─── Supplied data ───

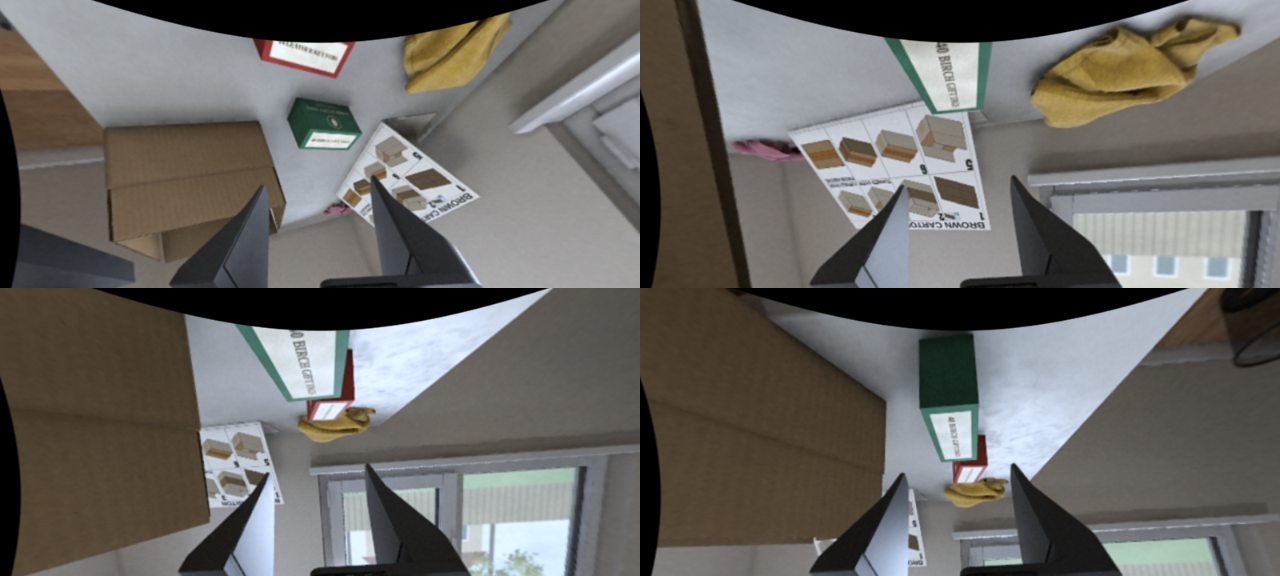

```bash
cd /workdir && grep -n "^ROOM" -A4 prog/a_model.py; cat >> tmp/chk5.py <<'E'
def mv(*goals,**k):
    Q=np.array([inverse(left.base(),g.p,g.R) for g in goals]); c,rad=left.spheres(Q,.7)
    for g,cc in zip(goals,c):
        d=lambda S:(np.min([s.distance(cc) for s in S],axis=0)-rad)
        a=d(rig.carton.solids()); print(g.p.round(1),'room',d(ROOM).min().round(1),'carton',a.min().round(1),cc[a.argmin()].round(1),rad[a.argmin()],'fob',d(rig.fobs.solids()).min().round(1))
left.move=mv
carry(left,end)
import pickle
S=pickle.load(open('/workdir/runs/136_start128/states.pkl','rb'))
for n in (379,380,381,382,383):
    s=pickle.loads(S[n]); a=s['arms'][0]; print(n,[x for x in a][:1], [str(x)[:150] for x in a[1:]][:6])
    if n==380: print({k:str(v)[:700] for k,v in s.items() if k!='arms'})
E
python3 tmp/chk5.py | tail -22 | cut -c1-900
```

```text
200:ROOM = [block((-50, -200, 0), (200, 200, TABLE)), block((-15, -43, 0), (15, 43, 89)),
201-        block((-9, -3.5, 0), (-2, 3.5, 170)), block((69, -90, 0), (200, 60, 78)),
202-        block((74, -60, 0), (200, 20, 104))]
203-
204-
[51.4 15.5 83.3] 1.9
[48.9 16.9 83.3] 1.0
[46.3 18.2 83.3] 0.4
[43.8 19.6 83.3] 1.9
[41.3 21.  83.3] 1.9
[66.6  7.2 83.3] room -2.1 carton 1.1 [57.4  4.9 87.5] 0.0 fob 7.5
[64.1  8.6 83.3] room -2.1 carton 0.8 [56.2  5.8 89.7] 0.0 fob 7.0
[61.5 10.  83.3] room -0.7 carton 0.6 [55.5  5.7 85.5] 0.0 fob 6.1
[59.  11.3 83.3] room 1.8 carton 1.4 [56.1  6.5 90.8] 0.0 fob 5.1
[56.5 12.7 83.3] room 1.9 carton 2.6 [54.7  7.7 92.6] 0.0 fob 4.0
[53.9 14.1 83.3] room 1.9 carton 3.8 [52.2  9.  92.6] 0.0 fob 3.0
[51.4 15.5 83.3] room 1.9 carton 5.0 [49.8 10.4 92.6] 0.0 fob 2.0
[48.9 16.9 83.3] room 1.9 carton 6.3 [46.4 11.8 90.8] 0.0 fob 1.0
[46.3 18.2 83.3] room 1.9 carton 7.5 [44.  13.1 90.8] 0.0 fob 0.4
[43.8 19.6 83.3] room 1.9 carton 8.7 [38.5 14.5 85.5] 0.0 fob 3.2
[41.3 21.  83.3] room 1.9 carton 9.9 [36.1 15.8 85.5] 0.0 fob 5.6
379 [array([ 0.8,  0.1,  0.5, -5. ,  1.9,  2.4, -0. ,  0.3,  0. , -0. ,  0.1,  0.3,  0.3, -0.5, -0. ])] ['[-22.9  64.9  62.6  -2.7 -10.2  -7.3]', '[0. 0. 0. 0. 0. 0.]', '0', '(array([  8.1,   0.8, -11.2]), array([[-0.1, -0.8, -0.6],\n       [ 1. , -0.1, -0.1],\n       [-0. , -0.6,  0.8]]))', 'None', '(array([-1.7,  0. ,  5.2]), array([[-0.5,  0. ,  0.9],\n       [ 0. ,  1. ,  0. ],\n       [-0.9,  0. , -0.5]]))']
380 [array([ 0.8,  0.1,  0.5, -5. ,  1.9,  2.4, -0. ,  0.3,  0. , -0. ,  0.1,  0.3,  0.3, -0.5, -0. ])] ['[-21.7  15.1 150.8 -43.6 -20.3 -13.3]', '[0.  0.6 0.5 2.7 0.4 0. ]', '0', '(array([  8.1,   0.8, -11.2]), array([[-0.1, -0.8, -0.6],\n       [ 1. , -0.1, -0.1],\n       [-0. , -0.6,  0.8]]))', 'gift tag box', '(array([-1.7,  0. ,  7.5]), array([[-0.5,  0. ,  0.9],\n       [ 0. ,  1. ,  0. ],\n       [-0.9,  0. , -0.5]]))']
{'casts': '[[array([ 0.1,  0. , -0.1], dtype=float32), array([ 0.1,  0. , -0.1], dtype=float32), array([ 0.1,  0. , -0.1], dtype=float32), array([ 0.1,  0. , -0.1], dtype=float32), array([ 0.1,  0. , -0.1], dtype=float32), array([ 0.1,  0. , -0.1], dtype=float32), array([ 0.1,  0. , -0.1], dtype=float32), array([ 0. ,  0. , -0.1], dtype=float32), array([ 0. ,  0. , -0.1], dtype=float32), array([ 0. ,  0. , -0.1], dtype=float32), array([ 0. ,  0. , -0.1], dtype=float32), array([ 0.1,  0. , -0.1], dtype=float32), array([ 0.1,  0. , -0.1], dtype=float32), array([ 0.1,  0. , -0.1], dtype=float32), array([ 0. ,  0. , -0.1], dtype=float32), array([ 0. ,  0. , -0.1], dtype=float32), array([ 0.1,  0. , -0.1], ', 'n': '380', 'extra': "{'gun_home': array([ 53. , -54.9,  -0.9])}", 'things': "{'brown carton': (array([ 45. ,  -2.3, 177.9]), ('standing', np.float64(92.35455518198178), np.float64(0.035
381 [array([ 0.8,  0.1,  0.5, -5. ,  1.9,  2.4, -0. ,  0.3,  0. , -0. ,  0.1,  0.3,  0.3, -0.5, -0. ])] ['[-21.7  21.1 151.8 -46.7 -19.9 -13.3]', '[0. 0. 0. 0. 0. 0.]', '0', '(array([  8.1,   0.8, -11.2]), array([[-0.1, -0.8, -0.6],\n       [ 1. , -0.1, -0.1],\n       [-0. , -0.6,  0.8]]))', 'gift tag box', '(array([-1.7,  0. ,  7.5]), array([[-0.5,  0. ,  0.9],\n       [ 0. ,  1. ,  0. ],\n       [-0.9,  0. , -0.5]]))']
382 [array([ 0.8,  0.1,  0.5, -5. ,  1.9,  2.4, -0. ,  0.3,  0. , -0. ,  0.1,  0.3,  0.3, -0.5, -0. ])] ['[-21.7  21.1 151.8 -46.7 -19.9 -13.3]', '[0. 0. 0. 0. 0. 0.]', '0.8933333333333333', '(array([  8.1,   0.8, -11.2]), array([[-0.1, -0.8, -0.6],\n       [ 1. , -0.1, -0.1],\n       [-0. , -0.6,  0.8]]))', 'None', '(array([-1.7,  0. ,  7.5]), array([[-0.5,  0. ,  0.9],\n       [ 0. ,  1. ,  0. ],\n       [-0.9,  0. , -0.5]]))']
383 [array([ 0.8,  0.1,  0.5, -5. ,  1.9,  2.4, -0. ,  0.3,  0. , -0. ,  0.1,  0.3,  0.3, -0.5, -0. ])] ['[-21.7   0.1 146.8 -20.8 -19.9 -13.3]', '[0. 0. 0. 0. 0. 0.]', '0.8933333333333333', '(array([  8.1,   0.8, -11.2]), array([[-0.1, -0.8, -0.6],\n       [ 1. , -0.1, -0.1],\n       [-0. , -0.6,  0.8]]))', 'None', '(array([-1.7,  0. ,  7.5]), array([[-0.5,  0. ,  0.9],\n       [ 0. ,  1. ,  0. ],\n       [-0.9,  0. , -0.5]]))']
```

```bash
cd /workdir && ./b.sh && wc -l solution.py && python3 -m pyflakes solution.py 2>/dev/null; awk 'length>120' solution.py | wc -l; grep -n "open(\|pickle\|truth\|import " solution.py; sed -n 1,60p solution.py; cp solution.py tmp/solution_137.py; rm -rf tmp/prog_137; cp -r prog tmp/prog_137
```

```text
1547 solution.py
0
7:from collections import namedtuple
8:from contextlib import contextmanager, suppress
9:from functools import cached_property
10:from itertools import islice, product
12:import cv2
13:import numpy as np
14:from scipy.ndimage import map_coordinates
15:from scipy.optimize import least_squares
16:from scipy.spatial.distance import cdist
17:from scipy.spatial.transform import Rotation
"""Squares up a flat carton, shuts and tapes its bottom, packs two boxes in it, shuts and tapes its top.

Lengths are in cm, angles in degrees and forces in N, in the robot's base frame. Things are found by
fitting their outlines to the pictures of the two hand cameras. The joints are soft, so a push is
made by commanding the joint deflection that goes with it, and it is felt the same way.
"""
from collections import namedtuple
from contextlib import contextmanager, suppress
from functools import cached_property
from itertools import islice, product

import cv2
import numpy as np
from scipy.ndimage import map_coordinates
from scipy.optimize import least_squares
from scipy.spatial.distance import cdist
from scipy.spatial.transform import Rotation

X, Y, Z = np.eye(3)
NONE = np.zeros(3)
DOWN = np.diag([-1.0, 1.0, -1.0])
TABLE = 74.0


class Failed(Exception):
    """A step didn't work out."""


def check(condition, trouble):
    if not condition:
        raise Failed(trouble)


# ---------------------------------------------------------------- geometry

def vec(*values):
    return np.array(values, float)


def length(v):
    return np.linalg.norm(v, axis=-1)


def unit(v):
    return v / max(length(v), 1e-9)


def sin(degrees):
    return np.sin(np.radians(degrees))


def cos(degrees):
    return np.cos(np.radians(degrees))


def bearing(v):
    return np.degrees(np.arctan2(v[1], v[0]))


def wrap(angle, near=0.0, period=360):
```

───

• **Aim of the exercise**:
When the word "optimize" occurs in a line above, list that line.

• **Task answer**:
15:from scipy.optimize import least_squares
from scipy.optimize import least_squares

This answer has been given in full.